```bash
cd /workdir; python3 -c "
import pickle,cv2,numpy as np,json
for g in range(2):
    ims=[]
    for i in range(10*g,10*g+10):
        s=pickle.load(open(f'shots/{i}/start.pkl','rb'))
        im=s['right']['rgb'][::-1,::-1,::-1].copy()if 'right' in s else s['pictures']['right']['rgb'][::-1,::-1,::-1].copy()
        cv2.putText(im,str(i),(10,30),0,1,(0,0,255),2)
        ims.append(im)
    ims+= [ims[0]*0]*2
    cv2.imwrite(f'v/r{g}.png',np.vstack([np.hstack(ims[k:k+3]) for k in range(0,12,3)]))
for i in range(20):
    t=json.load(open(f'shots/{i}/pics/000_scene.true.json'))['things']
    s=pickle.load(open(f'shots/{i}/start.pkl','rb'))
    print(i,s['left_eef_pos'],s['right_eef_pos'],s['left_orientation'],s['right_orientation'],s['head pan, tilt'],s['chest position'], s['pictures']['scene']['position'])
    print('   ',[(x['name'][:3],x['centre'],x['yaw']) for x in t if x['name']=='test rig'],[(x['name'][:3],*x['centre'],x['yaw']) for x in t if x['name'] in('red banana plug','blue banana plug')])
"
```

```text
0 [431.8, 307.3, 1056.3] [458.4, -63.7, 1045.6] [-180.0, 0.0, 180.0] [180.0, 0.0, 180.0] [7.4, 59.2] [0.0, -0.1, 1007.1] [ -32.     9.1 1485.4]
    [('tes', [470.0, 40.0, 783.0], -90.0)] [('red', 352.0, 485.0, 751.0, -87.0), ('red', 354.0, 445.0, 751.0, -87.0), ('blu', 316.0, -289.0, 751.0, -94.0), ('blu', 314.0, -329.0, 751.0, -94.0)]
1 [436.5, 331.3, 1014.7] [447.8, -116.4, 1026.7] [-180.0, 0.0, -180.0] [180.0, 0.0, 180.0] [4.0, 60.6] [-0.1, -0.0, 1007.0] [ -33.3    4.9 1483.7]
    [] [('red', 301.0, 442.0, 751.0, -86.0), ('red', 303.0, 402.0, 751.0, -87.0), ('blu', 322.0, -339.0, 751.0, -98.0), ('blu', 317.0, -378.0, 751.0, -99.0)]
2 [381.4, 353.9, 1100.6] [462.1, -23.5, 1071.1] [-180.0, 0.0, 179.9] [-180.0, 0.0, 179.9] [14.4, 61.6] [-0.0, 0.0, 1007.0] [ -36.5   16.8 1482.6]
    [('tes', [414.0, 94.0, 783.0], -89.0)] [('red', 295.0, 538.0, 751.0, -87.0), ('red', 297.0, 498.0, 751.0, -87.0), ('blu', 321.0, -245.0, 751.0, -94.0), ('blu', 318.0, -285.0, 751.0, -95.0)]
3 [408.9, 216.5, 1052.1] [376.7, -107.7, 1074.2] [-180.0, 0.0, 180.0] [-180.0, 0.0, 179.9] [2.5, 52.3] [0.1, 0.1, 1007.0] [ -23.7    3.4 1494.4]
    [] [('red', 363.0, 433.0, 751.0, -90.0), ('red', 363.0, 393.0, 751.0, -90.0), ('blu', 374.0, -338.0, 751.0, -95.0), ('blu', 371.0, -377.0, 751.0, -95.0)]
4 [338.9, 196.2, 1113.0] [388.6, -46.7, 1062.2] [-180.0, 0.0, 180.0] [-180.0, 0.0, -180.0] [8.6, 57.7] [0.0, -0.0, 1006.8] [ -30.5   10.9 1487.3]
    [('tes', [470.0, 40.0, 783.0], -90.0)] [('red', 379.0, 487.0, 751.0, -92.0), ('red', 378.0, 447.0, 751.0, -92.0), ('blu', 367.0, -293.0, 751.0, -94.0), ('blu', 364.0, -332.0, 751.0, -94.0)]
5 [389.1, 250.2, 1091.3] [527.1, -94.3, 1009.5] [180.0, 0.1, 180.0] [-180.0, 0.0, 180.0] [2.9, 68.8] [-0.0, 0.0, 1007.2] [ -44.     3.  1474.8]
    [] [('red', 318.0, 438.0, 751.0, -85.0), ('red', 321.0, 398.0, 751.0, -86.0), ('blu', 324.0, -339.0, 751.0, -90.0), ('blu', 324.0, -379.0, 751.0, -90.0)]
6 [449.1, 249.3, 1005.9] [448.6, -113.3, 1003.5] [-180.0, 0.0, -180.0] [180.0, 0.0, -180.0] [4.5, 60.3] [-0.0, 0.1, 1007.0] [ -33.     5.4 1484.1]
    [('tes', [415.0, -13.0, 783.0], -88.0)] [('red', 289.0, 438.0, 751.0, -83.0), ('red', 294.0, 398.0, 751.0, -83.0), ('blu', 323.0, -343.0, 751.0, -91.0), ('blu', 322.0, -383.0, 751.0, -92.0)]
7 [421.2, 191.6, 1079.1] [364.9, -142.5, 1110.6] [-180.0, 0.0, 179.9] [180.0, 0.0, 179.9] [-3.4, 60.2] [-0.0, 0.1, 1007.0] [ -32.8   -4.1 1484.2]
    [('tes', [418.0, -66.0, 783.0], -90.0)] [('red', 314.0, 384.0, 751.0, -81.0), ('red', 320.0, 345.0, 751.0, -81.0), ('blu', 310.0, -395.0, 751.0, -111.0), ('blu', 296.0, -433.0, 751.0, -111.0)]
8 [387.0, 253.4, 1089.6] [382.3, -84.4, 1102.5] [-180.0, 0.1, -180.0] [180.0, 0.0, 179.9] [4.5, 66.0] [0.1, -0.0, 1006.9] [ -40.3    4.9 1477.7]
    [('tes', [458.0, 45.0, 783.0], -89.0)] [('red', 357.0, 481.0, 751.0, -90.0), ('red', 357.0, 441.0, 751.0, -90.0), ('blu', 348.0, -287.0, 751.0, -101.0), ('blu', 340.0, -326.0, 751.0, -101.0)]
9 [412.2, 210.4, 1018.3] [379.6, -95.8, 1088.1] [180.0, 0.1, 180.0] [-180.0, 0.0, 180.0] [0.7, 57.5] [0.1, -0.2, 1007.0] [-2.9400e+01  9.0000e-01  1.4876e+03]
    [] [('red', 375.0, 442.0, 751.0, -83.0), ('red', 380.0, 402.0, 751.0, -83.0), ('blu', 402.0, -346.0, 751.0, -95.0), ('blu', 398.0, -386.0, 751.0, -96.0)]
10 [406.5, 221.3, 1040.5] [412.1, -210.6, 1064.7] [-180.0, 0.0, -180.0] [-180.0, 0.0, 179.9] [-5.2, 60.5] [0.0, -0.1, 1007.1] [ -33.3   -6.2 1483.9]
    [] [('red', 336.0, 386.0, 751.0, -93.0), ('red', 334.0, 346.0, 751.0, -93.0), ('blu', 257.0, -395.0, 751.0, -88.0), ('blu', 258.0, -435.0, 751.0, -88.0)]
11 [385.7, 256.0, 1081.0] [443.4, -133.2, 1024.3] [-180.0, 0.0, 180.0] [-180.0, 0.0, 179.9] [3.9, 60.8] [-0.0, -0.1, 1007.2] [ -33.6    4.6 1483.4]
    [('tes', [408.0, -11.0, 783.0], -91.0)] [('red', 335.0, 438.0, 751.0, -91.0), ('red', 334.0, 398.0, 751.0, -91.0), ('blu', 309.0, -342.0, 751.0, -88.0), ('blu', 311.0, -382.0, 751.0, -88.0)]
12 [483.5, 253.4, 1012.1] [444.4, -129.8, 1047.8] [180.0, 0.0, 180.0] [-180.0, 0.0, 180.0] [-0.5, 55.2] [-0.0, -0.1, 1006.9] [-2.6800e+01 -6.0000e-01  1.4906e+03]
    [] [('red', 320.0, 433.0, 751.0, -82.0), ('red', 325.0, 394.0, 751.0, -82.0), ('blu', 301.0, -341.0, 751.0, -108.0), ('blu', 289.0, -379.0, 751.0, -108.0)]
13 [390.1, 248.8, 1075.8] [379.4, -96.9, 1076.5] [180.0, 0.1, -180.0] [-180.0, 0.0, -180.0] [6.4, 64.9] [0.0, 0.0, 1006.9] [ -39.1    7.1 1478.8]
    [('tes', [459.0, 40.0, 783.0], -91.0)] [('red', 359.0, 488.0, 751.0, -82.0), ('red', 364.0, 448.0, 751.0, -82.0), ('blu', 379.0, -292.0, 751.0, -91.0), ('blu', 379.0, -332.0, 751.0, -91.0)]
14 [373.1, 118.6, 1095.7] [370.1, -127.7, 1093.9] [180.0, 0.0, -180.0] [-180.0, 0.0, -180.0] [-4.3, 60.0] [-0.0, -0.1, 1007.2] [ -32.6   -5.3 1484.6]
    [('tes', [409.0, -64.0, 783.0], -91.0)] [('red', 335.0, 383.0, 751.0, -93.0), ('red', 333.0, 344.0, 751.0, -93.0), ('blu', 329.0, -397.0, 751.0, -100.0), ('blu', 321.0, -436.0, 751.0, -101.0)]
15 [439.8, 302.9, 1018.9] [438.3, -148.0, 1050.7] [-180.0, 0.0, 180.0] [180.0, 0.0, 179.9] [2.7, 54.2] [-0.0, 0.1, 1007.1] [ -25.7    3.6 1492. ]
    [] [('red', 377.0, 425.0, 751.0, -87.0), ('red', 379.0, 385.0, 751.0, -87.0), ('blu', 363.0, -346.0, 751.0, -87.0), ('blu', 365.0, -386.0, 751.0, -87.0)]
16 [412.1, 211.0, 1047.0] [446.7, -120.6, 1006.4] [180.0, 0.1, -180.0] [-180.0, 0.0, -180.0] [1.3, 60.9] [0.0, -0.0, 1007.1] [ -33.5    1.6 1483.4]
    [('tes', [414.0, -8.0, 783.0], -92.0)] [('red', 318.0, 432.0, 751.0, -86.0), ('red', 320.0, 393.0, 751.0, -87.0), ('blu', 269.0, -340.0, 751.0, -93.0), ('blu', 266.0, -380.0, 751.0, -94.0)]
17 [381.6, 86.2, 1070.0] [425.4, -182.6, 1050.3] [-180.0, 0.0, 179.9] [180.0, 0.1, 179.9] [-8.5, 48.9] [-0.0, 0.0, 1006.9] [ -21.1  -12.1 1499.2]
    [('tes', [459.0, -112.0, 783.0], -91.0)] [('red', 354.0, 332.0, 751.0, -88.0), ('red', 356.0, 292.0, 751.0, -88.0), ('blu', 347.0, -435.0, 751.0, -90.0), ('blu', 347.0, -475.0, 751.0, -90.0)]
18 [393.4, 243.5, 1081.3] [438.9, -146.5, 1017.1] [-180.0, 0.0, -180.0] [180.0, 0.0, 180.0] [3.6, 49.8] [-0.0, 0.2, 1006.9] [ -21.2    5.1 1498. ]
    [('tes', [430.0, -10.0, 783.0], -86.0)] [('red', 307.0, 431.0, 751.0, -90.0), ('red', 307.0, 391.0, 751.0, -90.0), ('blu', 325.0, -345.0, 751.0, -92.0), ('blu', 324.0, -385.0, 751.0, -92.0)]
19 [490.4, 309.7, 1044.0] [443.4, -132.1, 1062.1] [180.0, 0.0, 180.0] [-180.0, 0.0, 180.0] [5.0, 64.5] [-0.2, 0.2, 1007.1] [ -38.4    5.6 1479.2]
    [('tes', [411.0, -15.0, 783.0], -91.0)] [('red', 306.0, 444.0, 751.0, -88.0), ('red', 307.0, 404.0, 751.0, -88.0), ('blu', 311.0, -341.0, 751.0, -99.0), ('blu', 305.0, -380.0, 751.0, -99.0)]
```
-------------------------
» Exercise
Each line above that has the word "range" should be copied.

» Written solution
for g in range(2):
    for i in range(10*g,10*g+10):
    cv2.imwrite(f'v/r{g}.png',np.vstack([np.hstack(ims[k:k+3]) for k in range(0,12,3)]))
for i in range(20):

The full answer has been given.